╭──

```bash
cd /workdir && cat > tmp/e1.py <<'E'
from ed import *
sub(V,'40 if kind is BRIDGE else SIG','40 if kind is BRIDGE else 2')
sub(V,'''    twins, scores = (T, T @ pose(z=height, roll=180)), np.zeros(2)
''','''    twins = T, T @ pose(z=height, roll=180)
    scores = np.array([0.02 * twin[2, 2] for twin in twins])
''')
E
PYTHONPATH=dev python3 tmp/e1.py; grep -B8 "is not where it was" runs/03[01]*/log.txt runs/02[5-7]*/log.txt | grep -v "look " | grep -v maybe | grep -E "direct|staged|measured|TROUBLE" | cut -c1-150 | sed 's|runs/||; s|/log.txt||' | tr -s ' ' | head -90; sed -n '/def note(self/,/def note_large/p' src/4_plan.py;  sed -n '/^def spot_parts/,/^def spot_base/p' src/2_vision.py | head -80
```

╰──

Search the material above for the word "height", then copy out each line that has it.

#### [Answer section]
sub(V,'''    twins, scores = (T, T @ pose(z=height, roll=180)), np.zeros(2)
''','''    twins = T, T @ pose(z=height, roll=180)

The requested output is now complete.